Défi et solutions possibles

Le patient multimorbide - défi et solutions possibles

Editorial
Édition
2018/06
DOI:
https://doi.org/10.4414/phc-f.2018.01690
Prim Hosp Care Med Int Gen. 2018;18(06):93

Affiliations
Rédacteur en chef; responsable Chronic Care, Institut für Hausarztmedizin, Zurich; Médecin de famille à Zoug

Publié le 21.03.2018

Chère lectrice, cher lecteur,
La multimorbidité est un problème médical qui prend de l’ampleur et représente un défi pour le système de santé et la société. La Société Suisse de Médecine Interne Générale (SSMIG) s’en est saisie et a organisé un symposium à ce sujet fin 2017. Dans numéro spécial, Primary and Hospital Care aborde ce thème sous différents angles, pour ainsi dire de façon interprofessionnelle: ­y sont exposés les points de vue d’un médecin de famille, d’un gériatre et d’une spécialiste en sciences infirmières.
Les patients multimorbides sont de plus en plus fréquents: l’espérance de vie augmente à la faveur du progrès de la médecine et de la prospérité. Les personnes âgées sont de plus en plus nombreuses et avec la vieillesse, les maladies s’accumulent. Au cabinet du médecin de famille, un cinquième des patients âgés de 70 ans est atteint de trois maladies ou plus; cette proportion s’élève à un sur dix dans la population générale. A partir de 80 ans ce sont presque un tiers des patients du médecin de famille et un cinquième des habitants qui sont dans cette situation [1]. Toutefois, le nombre élevé de maladies par patient n’est pas le seul problème. Pensez aux nombreuses interactions des maladies entre elles, aux conflits apparaissant dans le cadre du traitement et à cette complexité presque insaisissable.
Les patients multimorbides décèdent plus précocement, surtout lorsqu’ils reçoivent peu de soutien social. A l’échelle du système de santé, les patients multimorbides sollicitent plus fortement les institutions de santé ambulatoires et stationnaires que le patient moyen, ils sont plus souvent hospitalisés, reçoivent une polypharmacie et génèrent plus de frais.
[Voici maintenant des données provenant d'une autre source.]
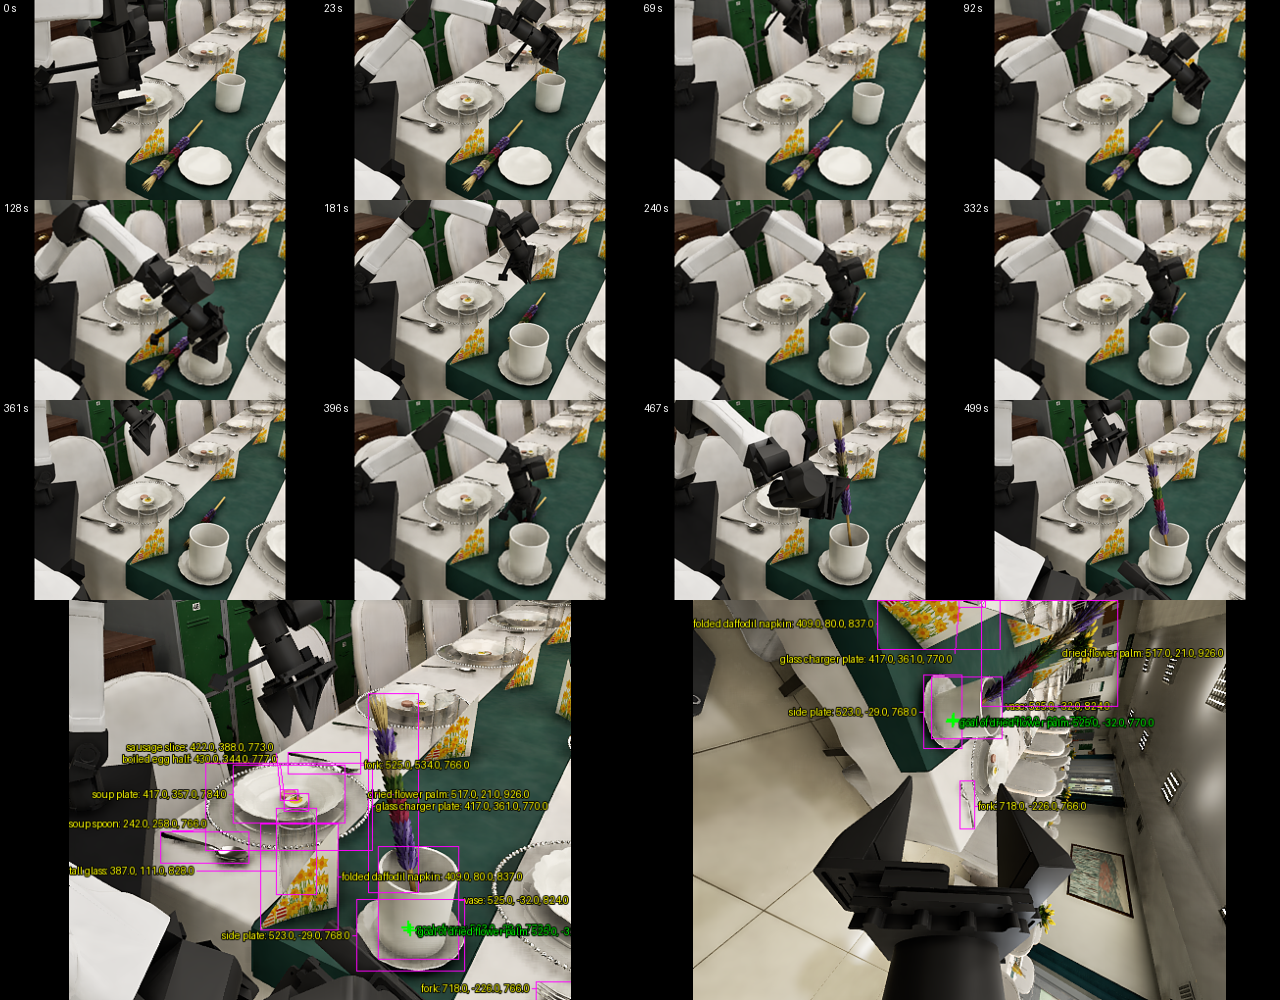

Ils représentent un défi pour notre système de santé, qui est certes considéré comme performant mais reste l’un des plus chers à l’international. La demande de modèles de soins intégrés permettant de prendre en charge les patients multimorbides de façon plus efficace (et donc plus rentable) se fait entendre.
Souvent, la perspective du patient lui-même est oubliée. Le patient multimorbide typique est de sexe ­féminin, âgé, peu mobile voire infirme, limité par ses maladies sur le plan fonctionnel et en permanence accaparé par le traitement de ses affections. Il est accablé par la douleur, abattu, débordé et esseulé. Entre les ­praticiens, il s’agit d’un patient difficile et chronophage pendant les heures de consultation. Malgré tout, ou plutôt a fortiori, il mérite une attention particulière et une prise en charge «familière» (medical home) parmi cette offre de soin au demeurant fractionnée.
Au vu de nos ressources personnelles et temporelles limitées, pouvons-nous nous le permettre? Oui, si nous concevons la prise en charge de façon interprofessionnelle: en tant qu’équipe dans laquelle ce n’est pas seulement le savoir-faire purement médical ou lié aux soins qui est déterminant, mais également le soutien social et organisationnel. Et n’oublions pas les aidants issus de la famille et du cercle d’amis du patient, qui méritent une reconnaissance et un soutien particuliers. Les prestataires de services, les organismes payeurs et les politiques sont maintenant dans l’obligation de ­développer, tester et financer des modèles de prise en charge interprofessionnelle innovants pour les patients multimorbides! Le temps presse, car nous voulons éviter une prise en charge insuffisante de ces ­patients particulièrement vulnérables.
Dr. med. Stefan Neuner-Jehle
MPH, Institut für ­Hausarztmedizin
Pestalozzistrasse 24
CH-8091 Zürich
sneuner[at]bluewin.ch
1 Données issues de la banque de données de médecine de premier recours FIRE (2017) et de l’Observatoire suisse de la santé Obsan (2013).